For this component to work, it needs to be attached to one or several trigger colliders. (These trigger colliders can also be nested in the transform hierarchy below the GameObject that has this component attached.)
Any rigid bodies that touch or overlap the trigger colliders (the "trigger volume") are pulled towards the position of the object that has this component attached.
Settings:
Gravity defines the magnitude of gravity. This is the acceleration of the orbiting body (the "moon") towards the central body at a one-meter distance. Since the orbital velocity is sqrt(gravity/radius), this value describes the velocity² of a moon in a stable orbit at a radius of one meter.
Disable Global Gravity disables the scene's global physics gravity setting for bodies affected by this component. By default, the global scene gravity will still affect your planet and its moons.
Affected Bodies defines optional filtering conditions for the bodies that can become moons in this gravity field.
Force Moons On Circular Orbit is a cheat that applies some gentle forces to push the moon into a circular orbit. The motivation is that it is hard for a non-expert to set gravity and initial velocity of the bodies in a way to achieve a circular orbit. Additionally, if this option is enabled, any moons that are placed inside the gravity field in Unity Editor automatically start orbiting their central body when the scene is loaded.
Strength Of Forced Orbit scales the acceleration applied to force the moon onto a circular orbit.
Set Forced Radius Where Placed makes moons that are placed inside the gravity field in Unity Editor automatically adopt their initial distance from the central body as their preferred orbit.
Set Forced Radius Where Dropped makes moons that are interactively grabbed and moved into the gravity field automatically adopt the distance from the central body at which they were dropped as their preferred orbit.
Default Force Radius defines the default radius for the above cheat that's used unless overridden by any of the other options.
Buoyancy Field
Simulates buoyancy of arbitrary rigid bodies on water: Bodies appear to float on the connected trigger volume.
For this component to work it needs to be attached to one or several trigger colliders. (These trigger colliders can also be nested in the transform hierarchy below the GameObject that has this component attached.)
Any rigid bodies that touch or overlap the trigger colliders (the "trigger volume") experience buoyancy forces (upthrust) to keep them afloat.
This component uses the shape of the rigidbody's colliders to calculate its density (in other words, volume divided by mass), buoyancy, drag, and friction.
Buoyancy Colliders
Benefit: Performance. The compute cost of the buoyancy calculations scales linearly with the number of collider vertices. Typical physics colliders for bodies, even if already simplified, are often significantly more complex (in terms of number of vertices) than requiresd for buoyancy to work well enough.
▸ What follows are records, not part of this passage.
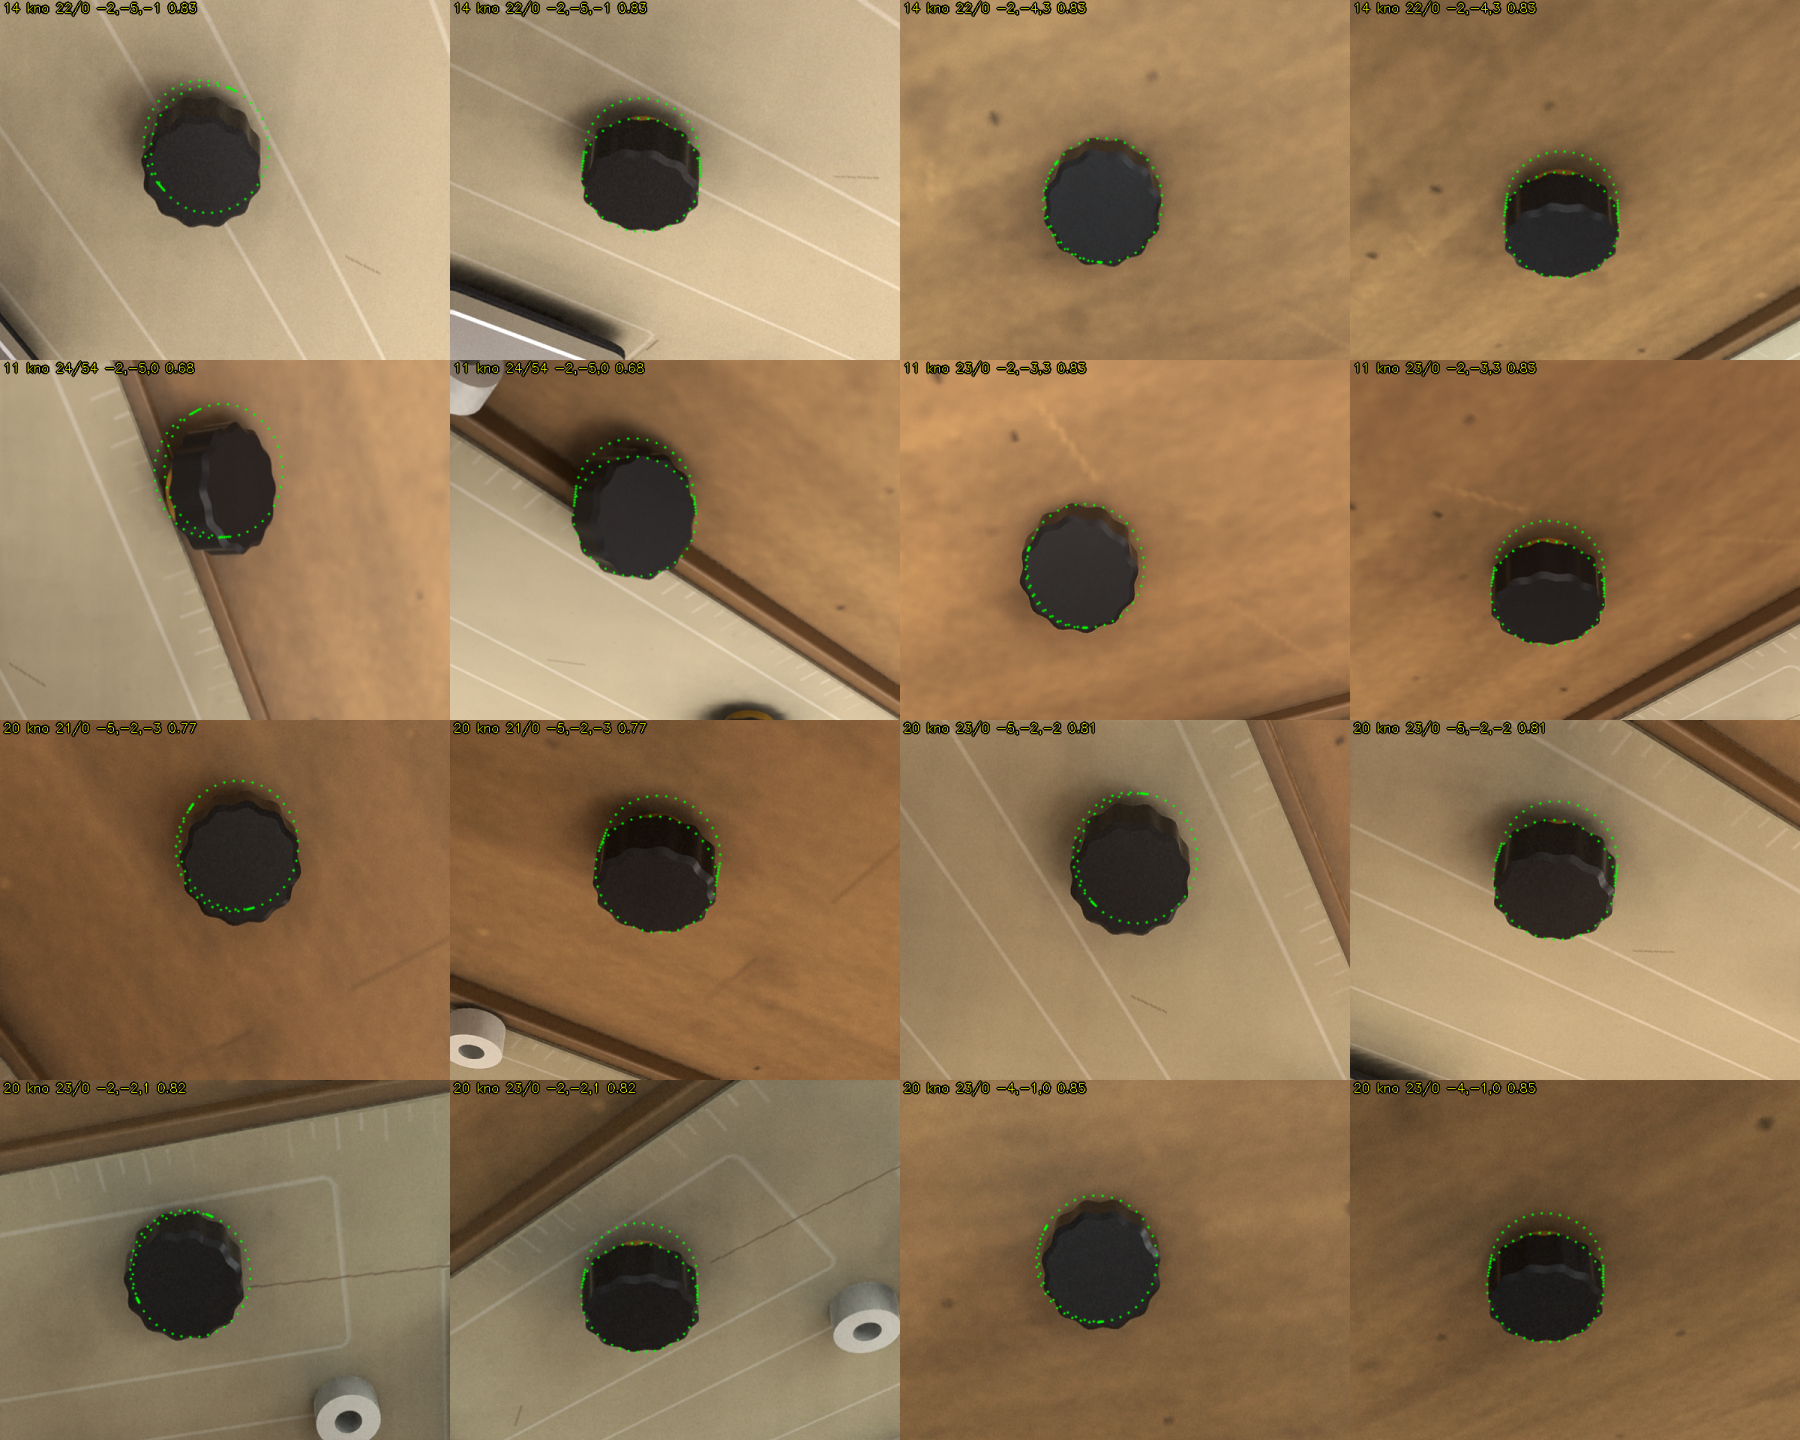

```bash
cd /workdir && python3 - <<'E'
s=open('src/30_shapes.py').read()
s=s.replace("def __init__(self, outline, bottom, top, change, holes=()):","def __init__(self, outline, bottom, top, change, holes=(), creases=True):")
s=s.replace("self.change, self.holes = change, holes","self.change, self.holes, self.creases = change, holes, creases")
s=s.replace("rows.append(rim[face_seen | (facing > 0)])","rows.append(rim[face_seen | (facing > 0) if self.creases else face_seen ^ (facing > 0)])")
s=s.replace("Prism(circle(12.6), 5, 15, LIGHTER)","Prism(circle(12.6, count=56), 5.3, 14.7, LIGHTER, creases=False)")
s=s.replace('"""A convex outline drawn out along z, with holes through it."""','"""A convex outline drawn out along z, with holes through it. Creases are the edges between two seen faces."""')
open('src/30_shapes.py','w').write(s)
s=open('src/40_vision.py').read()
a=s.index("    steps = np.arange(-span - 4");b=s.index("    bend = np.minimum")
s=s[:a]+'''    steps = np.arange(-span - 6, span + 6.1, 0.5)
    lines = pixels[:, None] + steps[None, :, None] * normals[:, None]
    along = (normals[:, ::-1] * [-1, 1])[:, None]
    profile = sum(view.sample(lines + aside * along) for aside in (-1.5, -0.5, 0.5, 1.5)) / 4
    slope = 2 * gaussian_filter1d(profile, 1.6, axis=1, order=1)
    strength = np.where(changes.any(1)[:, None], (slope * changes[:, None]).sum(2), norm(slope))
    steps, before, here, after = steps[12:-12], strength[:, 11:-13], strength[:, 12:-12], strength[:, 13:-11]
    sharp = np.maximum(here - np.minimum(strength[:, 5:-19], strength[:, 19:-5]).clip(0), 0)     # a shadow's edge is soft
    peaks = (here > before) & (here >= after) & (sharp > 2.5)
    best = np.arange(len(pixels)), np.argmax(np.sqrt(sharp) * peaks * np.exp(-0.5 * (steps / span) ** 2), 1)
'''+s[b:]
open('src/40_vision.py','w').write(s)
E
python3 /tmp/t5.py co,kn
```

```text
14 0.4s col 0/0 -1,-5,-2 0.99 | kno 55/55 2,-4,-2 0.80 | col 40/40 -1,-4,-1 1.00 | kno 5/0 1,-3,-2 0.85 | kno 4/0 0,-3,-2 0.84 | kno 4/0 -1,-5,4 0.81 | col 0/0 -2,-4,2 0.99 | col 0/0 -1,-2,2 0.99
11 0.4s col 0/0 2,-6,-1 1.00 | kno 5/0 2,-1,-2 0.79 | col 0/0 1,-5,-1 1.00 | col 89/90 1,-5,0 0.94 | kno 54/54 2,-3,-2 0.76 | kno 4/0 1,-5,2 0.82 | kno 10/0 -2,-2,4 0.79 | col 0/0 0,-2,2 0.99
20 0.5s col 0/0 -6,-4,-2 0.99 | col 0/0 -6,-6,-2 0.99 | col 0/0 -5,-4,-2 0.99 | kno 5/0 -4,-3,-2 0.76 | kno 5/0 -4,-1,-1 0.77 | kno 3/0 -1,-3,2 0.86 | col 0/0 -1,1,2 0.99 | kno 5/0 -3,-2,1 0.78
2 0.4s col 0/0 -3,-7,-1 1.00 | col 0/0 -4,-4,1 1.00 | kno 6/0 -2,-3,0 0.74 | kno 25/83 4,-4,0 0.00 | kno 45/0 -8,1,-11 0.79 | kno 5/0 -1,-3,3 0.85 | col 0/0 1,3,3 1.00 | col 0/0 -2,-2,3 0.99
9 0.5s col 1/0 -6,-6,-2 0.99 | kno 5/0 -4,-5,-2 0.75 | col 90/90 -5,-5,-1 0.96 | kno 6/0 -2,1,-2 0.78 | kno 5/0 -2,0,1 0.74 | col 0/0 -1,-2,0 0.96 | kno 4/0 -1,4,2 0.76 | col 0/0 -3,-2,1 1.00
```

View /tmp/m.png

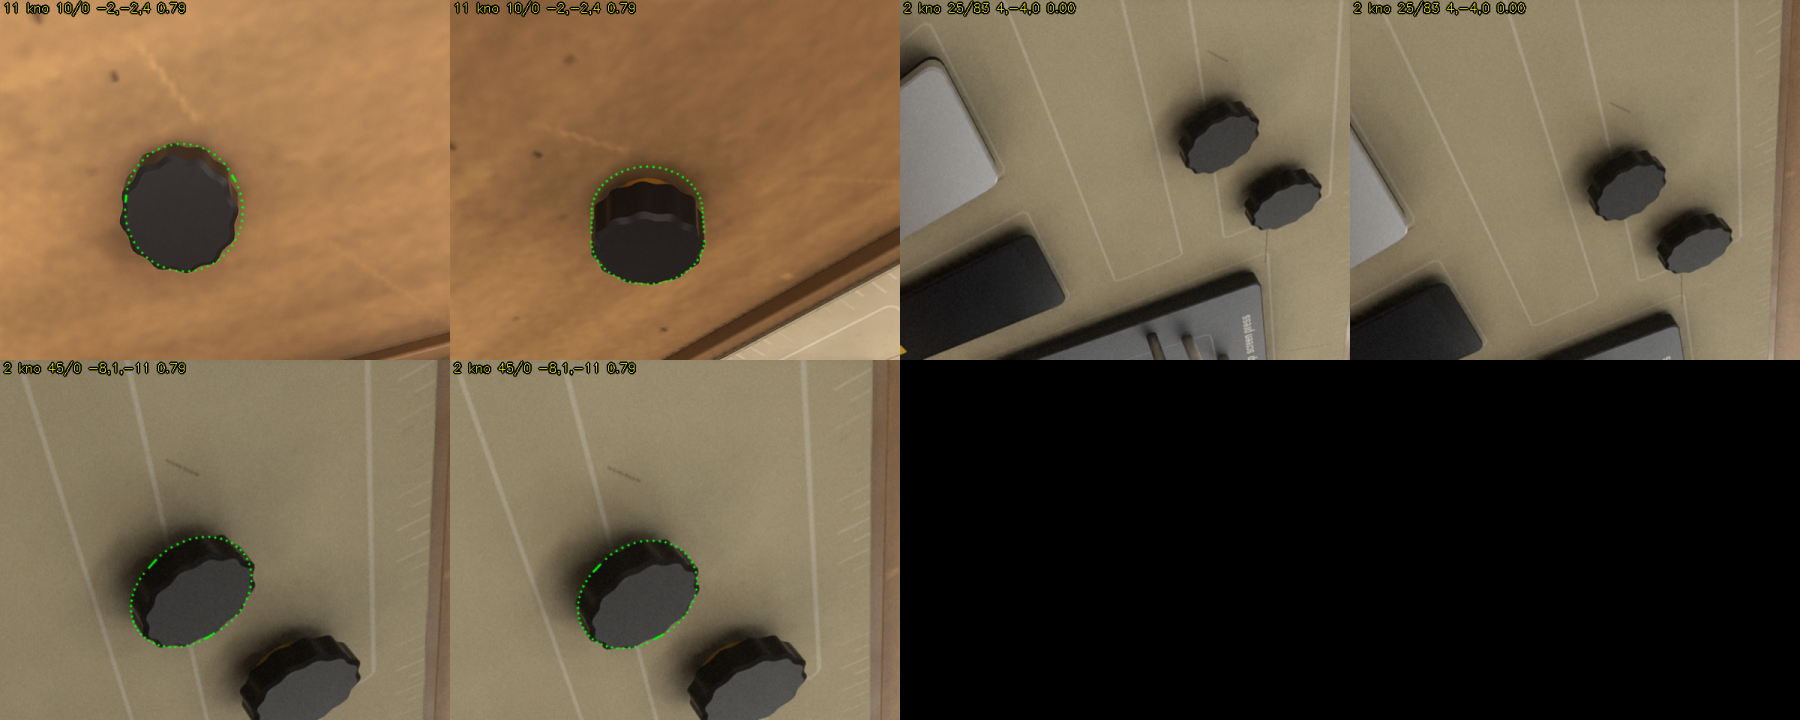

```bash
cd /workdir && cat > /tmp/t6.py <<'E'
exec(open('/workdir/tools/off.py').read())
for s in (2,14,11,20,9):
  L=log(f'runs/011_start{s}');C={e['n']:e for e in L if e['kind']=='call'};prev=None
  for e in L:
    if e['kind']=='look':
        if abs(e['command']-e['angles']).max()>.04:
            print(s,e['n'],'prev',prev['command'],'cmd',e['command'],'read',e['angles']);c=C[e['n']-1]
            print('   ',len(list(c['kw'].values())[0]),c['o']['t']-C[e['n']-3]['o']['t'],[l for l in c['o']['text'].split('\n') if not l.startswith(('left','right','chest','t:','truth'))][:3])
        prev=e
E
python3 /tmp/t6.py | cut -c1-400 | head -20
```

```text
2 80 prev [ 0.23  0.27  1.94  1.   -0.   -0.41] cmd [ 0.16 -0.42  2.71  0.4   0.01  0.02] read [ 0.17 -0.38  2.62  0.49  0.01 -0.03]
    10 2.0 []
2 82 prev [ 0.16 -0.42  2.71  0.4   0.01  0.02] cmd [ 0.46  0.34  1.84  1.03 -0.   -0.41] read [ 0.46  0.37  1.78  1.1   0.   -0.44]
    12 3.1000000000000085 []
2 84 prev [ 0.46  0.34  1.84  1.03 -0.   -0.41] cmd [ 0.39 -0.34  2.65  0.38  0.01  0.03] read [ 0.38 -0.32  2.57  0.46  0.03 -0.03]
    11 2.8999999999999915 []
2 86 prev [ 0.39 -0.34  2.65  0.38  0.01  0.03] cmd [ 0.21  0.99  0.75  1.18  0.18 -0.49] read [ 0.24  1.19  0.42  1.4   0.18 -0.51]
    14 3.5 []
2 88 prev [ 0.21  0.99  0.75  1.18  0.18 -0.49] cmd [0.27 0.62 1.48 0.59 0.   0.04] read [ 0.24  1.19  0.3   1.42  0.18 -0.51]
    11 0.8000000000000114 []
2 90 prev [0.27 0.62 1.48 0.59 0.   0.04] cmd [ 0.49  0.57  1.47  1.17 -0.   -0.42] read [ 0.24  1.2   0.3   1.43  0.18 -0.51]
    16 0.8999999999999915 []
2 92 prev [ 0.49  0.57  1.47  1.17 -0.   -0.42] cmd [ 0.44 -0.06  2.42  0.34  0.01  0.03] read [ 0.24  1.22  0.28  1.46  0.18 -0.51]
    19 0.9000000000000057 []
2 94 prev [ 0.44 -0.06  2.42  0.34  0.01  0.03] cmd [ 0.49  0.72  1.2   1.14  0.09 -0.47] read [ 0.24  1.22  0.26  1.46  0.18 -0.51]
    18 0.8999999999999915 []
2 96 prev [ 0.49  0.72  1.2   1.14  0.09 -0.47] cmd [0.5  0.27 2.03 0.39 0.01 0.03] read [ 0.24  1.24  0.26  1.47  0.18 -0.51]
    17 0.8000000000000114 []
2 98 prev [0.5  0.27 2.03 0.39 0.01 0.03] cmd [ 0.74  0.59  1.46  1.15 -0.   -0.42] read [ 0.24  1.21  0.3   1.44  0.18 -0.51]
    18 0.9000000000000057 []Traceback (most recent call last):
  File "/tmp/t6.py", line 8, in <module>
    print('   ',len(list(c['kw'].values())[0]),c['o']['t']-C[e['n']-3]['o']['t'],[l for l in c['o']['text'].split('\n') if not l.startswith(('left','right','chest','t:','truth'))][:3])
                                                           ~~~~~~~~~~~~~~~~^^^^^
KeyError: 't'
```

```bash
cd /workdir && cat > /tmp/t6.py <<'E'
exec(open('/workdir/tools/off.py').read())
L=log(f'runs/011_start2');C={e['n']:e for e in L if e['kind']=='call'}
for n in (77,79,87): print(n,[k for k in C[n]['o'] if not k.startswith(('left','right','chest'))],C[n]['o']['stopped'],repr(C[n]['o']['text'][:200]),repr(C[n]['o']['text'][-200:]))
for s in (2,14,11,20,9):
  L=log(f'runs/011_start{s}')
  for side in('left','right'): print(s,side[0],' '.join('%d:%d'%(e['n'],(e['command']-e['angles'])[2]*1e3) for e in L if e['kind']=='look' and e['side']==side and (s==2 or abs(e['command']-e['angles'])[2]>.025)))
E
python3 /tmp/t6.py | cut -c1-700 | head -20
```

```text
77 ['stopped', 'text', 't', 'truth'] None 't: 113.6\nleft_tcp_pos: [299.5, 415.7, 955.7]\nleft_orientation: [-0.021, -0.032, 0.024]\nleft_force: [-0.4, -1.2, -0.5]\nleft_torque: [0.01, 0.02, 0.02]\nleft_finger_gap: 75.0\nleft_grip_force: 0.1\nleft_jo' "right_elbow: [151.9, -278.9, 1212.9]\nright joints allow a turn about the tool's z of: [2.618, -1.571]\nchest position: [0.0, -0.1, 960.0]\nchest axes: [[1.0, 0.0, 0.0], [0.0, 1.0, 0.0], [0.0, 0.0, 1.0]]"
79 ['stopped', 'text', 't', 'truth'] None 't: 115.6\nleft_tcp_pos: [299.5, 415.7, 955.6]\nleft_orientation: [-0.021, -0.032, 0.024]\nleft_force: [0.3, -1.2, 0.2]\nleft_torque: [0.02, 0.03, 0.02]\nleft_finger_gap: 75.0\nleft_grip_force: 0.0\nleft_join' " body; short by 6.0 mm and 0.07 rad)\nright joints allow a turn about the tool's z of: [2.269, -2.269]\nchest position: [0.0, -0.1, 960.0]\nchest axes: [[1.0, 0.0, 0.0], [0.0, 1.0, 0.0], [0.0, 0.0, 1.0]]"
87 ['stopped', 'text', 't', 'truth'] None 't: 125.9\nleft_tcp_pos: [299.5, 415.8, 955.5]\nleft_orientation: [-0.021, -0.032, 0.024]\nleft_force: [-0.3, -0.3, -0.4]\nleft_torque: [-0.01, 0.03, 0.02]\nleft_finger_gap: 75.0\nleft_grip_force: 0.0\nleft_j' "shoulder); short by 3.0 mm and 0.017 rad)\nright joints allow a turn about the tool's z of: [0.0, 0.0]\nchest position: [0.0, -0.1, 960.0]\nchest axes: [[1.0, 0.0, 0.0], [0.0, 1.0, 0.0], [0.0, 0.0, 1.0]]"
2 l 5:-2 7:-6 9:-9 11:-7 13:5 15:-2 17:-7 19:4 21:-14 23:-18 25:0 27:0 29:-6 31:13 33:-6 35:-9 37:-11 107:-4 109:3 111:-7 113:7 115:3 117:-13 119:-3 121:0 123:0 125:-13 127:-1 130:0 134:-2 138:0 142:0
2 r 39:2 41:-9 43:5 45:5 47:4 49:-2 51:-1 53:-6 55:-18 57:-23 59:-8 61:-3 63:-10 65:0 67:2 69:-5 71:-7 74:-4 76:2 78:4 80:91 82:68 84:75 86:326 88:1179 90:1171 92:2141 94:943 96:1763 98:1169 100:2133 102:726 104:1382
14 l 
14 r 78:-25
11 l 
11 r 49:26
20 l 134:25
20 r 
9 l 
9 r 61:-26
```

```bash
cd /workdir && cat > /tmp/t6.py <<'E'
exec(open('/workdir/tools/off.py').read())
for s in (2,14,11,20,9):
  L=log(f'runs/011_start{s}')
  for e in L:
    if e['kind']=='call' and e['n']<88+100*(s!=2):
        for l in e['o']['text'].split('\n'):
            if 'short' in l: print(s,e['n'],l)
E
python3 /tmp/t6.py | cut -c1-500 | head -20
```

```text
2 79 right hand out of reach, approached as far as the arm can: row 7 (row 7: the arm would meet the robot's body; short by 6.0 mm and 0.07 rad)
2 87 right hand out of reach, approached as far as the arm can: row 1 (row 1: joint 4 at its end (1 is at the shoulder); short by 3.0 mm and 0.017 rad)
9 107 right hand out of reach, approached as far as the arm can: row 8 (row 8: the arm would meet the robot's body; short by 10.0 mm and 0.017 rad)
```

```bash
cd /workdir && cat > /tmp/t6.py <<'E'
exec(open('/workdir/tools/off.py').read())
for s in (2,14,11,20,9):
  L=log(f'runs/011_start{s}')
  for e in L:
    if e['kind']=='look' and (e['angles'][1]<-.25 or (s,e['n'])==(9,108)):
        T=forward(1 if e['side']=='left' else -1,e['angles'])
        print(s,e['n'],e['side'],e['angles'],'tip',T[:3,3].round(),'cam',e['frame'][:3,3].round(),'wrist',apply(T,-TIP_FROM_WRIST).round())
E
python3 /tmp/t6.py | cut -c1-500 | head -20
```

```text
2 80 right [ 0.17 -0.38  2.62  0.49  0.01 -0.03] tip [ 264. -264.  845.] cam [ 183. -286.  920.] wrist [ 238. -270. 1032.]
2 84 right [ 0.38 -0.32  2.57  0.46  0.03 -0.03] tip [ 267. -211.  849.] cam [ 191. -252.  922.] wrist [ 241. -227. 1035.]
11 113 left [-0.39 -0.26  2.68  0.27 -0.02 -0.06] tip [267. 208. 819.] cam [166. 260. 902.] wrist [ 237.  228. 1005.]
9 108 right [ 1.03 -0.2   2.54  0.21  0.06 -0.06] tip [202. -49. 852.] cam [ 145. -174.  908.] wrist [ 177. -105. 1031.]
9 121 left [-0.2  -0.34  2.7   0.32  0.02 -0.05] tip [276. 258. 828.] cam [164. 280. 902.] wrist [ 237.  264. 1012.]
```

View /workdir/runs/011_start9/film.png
How to use: Add one (or several) additional colliders (they can be disabled) to a body. Mark the colliders as explicit buoyancy hulls by assigning a physics material named BuoyancyHull
(exact spelling matters!) to them. The configuration details of this physics material don't matter - a suitable physics material is supplied with the Mesh toolkit package. If a body has any colliders marked like that, only these colliders are used for buoyancy calculations; all other colliders are ignored.
Best practices: Explicit buoyancy hull colliders to any Rigidbody that can possibly be thrown into a BuoyancyField. It's best (and easiest) to use Cube colliders because they have the fewest vertices (eight per collider). Matching the exact visual shape of the buoyant body usually isn't required for a good result; a very coarse approximation is usually sufficient.
Settings:
- Density is the density of the simulated liquid that "fills" the trigger volume in kilograms per cubic meter. (The default represents the approximate density of water at room temperature.)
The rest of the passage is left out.